I am using GM 8.0 by the way.
I know most of my titles are click-bait, but this time that's the issue indeed.
So like less then 25% of times I get application stopped working. The game freezes.
All this happens at launch, it either launches or it freezes.

This issue appeared only after I created this code...
I know it's not a good thing to use with function so much and in this way...
But just look at what I am trying to do and tell me how I could improve that.

It uses all directions, N,E,S,W. (W,D,S,A) I am just showing you one of them here...
-sht_col = shooting collision, like a ray but made of actual pixels to determine collision
-e2 = enemy 2
-p1 = player 1
-choice is what I use to determine the behaviour of the enemy
choice 1-4 are the movement directions decided by a choose function (will become randomize() later)
choice 7 for example is not even put in that choose function, it's declared.

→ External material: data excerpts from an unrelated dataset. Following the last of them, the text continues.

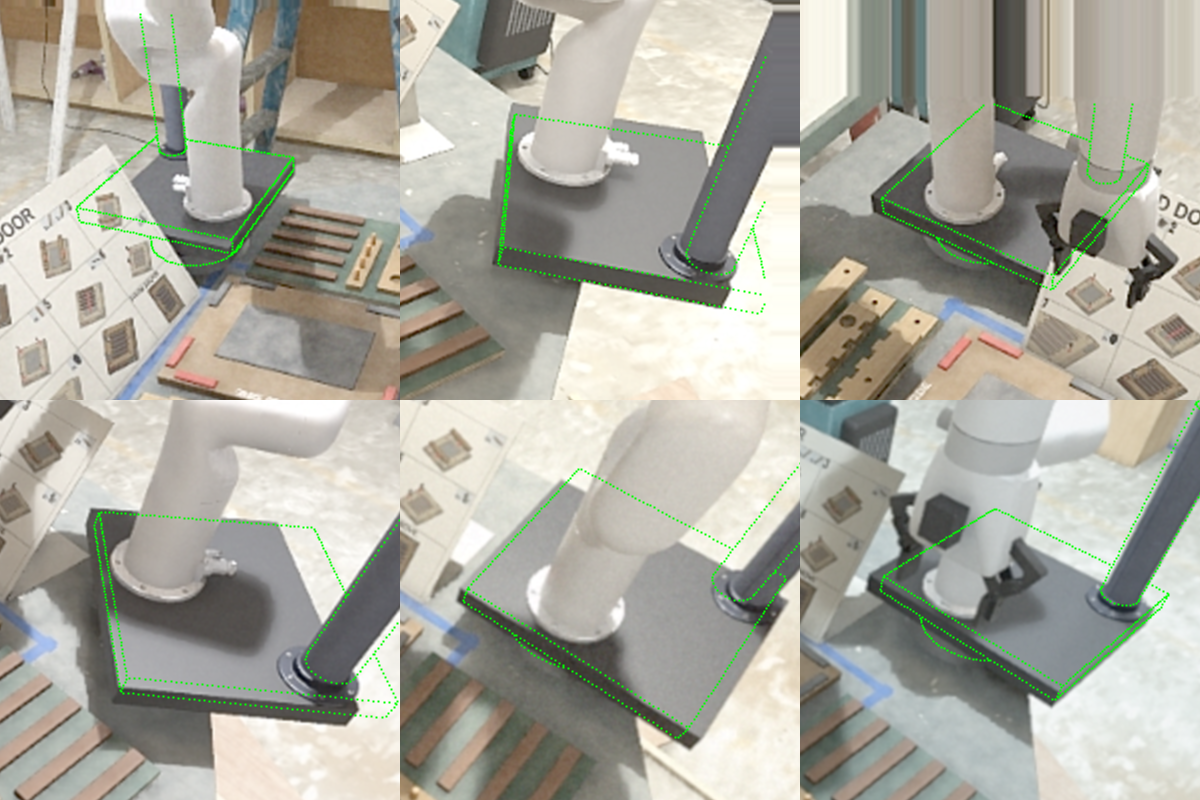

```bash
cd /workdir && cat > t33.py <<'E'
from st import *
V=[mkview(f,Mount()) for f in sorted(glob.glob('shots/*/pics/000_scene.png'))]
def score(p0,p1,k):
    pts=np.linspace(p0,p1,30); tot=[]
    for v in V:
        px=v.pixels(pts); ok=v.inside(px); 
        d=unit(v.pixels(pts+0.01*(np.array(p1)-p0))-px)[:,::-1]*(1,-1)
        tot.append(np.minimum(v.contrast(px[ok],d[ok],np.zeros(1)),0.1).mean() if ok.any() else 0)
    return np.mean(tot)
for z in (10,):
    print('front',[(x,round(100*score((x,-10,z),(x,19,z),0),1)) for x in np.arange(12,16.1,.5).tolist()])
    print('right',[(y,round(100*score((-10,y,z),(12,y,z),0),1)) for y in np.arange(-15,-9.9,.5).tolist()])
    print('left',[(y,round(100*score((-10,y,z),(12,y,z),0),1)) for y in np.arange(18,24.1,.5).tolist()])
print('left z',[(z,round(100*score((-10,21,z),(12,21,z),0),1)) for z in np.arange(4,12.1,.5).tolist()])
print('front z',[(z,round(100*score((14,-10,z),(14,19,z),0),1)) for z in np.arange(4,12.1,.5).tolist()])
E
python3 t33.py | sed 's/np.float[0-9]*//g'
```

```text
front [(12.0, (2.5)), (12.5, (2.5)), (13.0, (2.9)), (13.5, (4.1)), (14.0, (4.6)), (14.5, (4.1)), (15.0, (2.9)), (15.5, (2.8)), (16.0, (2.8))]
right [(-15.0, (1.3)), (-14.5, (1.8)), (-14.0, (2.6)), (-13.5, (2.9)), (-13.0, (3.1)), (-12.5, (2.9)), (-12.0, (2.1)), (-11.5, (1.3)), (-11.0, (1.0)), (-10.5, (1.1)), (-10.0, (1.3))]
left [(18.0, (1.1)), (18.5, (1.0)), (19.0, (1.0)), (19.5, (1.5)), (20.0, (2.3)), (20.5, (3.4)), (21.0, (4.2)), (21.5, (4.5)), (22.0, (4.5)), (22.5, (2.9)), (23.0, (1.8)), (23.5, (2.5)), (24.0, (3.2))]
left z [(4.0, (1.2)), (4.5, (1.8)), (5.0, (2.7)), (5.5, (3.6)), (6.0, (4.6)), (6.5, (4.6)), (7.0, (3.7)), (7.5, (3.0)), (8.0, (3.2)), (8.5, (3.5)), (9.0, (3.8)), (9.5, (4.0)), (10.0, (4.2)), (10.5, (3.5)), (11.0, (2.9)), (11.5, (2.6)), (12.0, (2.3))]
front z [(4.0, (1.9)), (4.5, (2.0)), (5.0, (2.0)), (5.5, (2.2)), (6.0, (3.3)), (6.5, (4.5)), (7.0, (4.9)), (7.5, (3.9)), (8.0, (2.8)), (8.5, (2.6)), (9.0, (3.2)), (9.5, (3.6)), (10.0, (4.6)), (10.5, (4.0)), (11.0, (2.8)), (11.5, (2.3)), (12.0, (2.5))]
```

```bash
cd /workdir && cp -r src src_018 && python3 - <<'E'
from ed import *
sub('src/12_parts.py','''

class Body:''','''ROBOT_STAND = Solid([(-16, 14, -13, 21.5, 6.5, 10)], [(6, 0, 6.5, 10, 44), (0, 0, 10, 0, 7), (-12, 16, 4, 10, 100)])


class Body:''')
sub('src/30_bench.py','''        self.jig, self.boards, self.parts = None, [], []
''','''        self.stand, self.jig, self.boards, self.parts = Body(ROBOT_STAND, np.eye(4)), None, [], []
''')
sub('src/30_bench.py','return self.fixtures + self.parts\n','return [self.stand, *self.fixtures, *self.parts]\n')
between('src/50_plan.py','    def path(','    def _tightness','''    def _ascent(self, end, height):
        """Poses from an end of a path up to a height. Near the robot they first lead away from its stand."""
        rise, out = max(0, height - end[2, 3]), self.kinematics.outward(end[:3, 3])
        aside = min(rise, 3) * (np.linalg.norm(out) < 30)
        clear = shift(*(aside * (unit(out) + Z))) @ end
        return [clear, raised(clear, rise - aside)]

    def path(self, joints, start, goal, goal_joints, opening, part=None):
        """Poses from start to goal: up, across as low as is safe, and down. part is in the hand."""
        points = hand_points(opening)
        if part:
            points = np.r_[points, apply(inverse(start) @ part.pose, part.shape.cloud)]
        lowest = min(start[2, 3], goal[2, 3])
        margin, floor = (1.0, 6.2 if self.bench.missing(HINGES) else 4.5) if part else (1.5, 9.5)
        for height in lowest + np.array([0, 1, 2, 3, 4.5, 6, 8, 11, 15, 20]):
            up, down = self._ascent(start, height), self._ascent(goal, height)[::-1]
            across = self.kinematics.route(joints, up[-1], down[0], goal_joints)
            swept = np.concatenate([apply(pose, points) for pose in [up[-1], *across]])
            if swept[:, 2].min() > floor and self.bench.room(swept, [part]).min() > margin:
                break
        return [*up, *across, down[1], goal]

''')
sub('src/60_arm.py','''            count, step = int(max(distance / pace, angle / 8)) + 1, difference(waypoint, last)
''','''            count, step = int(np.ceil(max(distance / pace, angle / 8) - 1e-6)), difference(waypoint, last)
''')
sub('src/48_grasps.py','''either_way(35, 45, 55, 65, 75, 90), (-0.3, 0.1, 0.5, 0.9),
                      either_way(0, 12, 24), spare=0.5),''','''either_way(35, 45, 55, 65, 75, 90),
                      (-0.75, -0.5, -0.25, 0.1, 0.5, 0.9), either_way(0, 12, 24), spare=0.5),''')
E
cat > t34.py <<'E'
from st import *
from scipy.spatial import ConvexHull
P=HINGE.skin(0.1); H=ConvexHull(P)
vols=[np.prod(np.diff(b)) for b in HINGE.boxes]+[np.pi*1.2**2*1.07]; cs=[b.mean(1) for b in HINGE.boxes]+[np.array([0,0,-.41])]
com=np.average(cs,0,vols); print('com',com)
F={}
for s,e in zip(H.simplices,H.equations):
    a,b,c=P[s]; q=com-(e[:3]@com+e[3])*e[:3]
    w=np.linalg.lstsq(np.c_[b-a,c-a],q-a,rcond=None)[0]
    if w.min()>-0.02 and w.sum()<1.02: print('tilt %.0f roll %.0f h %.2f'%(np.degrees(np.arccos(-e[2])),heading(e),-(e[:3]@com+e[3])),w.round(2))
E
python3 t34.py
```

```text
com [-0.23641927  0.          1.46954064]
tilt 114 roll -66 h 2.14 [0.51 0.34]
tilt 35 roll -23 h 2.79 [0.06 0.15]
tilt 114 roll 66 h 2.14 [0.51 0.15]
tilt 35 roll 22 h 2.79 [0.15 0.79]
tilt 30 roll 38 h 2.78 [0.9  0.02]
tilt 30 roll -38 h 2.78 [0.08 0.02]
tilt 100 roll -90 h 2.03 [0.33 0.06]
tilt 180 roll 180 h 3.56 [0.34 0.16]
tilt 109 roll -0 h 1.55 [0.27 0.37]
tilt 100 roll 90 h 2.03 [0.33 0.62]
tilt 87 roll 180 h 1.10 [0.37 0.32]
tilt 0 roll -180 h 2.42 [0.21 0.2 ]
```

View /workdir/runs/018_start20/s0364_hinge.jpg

I am over trying here I know...
Code:
with obj_p1 if place_meeting(x,y,obj_e2_sht_colW)
{
    with obj_e2
    {
        choice = 007;
        if choice = 007
        {
            vspeed = 0;
            hspeed = 0;
            if shoot_cooldown <= 0
            {
                sprite_index = spr_e2_shootW;
                instance_create(x,y,obj_e2_bullet_W);
                shoot_cooldown = 60;
            }else{
                shoot_cooldown -= 1;
            }
        }
    }
}

Maybe it has nothing to do with this code, maybe it's just because I have 1500x1500 sprites which need to get cropped and optimized. But I am just asking...maybe there's something clear why this is happening.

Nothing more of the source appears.